В день свадьбы муж, видя отчаяние своей нареченной, отпускает Зобеиду к прежнему возлюбленному. Она находит там обман и умирает. Актриса передала драматический накал чувств. Ее крик: «Ганем!», заканчивающийся на высоких нотах, никого не оставлял равнодушным. Но отсутствие конкретного характера мешало созданию образа. Настроение тревоги и беспомощности Комиссаржевская пыталась прикрыть сурово-трагической маской. В начале следующего сезона она сказала Мейерхольду по поводу роли: «Хочу верить, что судьба доставит мне радость не играть ее в Москве». Обидно звучал отзыв газеты «Русь»: «Нельзя не пожаловаться, что имея г‑жу Яворскую в идеале, г‑жа Комиссаржевская утрачивает правду чувства и все больше и больше склоняется в сторону искусственной и напыщенно-холодной декламации». Даже похваливший спектакль Чулков выразил надежду на перемены: «Но не могу не пожелать, чтобы театр вышел из заколдованного круга не только старого “быта”, но и нового “эстетизма”». Невесело посмеялся над спектаклем Блок, написав вместе с актрисой театра Н. Н. Волоховой шуточную пародию:
Мы пойдем на «Зобеиду», —
Верно дрянь, верно дрянь.
Но уйдем мы без обиды
Словно лань, словно лань.
Конфликт Комиссаржевская — Мейерхольд вобрал в себя такие существенные «больные» вопросы дня, что ни биографы этих художников, ни те, кто изучает искусство начала XX века, не могут миновать его. К. Л. Рудницкий считает, что Комиссаржевской не суждено было перейти рубеж, отделявший старую театральность от новой: по его мнению, она не подходила к требованиям полифонической драмы, оставаясь в любом ансамбле солисткой. Эта принадлежность Комиссаржевской к дорежиссерскому театру определила, якобы, конфликт и разрыв актрисы с Мейерхольдом. Доказывая эту мысль, автор опирается на отдельные факты, но не на их внутреннюю тенденцию. Действительно, Комиссаржевская не стала актрисой МХТ, действительно «лучшие спектакли, в которых она играла, были спектаклями Комиссаржевской»[83]. И, наконец, актриса не смогла работать вместе с Мейерхольдом. К. Л. Рудницкий пишет: «При всей родственности искусства Комиссаржевской драматургии Чехова и психологизму Художественного театра, перейти эту грань ей не было суждено». Так обосновывается тезис о Комиссаржевской — актрисе домхатовского периода.

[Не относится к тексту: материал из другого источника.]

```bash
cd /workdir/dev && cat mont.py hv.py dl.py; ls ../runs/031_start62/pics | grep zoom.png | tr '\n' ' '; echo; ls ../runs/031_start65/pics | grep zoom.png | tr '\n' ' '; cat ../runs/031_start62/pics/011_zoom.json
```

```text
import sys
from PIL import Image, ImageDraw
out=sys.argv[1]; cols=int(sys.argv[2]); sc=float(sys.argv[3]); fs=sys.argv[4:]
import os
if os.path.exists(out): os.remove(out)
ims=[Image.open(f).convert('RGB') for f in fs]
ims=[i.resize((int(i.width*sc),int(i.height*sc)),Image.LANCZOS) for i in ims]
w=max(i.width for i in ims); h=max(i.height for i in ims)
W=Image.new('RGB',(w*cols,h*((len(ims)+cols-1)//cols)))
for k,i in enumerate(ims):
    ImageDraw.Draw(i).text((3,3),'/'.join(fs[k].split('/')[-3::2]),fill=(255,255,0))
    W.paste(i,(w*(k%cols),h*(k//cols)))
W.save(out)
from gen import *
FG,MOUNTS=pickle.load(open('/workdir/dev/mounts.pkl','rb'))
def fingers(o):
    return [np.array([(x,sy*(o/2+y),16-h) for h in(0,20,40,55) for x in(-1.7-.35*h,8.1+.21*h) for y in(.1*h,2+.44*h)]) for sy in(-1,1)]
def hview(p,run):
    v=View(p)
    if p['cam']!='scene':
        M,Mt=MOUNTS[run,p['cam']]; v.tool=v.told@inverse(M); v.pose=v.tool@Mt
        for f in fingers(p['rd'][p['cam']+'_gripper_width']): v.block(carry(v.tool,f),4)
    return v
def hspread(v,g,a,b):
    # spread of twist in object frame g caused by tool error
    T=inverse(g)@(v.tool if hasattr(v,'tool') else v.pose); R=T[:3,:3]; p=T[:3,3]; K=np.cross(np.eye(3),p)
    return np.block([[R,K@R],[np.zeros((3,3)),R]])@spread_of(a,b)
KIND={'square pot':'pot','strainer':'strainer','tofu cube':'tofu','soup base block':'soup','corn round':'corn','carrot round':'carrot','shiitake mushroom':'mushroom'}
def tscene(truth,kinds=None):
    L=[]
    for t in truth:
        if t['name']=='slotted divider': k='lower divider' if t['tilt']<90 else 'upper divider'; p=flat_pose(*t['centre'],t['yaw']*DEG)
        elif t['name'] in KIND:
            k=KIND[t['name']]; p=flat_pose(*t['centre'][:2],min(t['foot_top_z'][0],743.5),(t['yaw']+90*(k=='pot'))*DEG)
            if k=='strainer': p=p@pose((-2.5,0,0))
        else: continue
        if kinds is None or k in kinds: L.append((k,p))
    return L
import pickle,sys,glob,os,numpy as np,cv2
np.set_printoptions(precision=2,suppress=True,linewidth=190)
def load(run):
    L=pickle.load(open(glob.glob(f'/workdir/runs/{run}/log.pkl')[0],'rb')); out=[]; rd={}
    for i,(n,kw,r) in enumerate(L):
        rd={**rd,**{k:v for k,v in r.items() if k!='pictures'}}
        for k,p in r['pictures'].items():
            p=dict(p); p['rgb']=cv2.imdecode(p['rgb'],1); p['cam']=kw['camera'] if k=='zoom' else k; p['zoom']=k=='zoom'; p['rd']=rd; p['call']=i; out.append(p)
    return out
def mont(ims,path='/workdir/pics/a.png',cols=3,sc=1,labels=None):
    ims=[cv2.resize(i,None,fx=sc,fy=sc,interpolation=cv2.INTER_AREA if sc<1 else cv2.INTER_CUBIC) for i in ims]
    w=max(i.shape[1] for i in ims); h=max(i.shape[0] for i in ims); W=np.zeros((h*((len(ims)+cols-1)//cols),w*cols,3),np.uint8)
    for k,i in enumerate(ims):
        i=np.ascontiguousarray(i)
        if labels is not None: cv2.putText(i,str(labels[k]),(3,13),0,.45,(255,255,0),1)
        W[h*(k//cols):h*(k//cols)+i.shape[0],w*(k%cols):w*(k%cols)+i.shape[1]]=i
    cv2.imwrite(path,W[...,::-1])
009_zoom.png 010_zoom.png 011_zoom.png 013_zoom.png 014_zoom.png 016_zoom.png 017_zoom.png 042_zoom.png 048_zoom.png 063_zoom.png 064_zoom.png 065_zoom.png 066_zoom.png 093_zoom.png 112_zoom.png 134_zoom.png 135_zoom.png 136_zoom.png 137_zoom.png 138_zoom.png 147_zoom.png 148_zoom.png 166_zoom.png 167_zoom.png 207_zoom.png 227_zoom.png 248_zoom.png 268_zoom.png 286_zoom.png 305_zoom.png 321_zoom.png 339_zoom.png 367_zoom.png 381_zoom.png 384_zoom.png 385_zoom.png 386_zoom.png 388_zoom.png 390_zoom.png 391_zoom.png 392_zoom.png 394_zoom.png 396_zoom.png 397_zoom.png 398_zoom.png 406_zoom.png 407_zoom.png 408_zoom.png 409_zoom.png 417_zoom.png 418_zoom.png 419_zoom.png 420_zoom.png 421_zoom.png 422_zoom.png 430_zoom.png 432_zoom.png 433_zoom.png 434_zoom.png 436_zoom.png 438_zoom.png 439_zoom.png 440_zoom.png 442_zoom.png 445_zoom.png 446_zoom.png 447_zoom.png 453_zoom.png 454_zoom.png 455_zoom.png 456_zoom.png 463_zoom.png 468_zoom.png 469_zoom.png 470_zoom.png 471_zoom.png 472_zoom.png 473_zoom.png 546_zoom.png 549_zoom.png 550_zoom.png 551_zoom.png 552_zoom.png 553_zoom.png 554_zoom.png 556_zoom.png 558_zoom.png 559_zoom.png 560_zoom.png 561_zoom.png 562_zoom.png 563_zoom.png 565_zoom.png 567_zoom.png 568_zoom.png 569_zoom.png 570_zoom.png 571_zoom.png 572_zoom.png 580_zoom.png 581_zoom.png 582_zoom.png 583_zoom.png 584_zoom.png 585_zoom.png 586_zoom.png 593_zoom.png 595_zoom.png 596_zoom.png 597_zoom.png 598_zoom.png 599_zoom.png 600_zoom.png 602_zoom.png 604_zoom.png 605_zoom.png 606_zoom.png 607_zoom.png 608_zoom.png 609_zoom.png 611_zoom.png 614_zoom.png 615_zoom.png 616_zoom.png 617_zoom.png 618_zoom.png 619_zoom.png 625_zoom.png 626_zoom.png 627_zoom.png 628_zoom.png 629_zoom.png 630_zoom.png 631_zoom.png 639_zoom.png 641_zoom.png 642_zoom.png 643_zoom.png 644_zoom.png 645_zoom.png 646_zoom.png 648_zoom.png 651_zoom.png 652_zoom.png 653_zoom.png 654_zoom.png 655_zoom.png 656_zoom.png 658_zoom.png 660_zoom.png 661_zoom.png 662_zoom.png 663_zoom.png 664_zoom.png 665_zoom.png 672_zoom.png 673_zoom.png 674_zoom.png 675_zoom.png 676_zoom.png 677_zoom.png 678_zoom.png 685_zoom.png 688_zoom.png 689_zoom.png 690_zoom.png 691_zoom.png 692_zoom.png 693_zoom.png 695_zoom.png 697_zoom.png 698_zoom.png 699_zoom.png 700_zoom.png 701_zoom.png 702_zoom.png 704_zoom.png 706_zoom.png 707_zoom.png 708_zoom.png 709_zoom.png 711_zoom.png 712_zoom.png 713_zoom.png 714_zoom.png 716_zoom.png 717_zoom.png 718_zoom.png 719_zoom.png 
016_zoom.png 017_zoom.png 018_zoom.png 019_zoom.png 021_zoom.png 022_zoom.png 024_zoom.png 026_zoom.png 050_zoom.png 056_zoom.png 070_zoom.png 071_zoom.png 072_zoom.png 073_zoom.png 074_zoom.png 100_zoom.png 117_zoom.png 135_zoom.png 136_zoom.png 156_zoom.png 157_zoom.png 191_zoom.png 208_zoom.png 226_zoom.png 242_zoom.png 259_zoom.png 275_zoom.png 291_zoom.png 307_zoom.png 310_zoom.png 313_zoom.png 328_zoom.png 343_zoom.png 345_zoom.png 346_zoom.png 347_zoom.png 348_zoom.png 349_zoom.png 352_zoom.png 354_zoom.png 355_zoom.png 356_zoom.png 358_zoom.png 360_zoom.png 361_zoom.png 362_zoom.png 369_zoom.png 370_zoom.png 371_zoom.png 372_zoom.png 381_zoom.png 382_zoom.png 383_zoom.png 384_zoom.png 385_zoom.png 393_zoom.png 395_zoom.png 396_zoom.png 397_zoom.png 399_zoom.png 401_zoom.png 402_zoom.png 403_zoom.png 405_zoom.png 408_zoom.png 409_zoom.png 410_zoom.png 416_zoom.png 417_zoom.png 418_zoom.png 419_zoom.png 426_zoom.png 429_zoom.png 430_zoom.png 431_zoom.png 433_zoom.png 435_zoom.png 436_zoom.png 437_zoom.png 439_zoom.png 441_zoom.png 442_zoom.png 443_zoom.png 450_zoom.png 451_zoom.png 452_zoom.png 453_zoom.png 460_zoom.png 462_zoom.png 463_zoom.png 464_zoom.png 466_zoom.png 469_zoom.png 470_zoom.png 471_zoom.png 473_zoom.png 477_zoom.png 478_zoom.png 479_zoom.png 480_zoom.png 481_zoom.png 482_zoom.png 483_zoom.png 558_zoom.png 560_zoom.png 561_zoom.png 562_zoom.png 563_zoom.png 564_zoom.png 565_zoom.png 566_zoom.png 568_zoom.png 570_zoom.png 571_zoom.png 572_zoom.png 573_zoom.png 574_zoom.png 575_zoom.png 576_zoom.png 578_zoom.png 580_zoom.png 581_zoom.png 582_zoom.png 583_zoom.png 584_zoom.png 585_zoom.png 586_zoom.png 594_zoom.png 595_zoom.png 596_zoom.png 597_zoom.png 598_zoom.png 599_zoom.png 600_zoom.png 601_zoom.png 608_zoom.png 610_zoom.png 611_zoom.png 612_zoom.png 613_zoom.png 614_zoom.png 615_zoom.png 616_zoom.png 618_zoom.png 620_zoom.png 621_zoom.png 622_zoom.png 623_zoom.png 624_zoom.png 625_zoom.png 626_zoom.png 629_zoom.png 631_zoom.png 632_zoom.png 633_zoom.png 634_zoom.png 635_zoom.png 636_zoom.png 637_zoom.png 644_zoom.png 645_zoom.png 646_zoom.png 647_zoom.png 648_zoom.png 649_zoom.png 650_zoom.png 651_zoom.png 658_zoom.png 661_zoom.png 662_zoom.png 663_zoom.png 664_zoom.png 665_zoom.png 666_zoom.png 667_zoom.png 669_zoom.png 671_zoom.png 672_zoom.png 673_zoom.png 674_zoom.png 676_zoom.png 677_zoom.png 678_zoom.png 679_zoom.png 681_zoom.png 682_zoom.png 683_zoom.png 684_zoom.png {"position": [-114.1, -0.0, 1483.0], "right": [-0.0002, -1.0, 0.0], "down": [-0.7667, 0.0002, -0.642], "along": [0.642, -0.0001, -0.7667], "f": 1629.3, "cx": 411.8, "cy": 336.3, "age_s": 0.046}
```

Факты несомненны. Упущено лишь то, что сама актриса в творчестве противостояла принципам старой театральности. Борьба с нею составила основу ее художнической биографии. И столичные, и провинциальные подмостки, на которых она отлично солировала, были для нее мучительно невозможны, ибо всем своим существом она искала качественно иного театра. Только для него жила. Только в нем, не существующем в яви, и творила. И не потому ли так непохожа была на тех, с кем работала? Она отличалась от своих коллег не одним талантом, но и творческой принадлежностью к эпохе нового театра. И не по внутренней тенденции, а лишь в силу внешних обстоятельств она оказывалась солисткой, и спектакли, в которых она играла, становились ее спектаклями. Это не было целью, а лишь невольным и печальным для нее результатом. «Игрой никто не должен выдвигаться, и я первая», — говорила она о своем театре.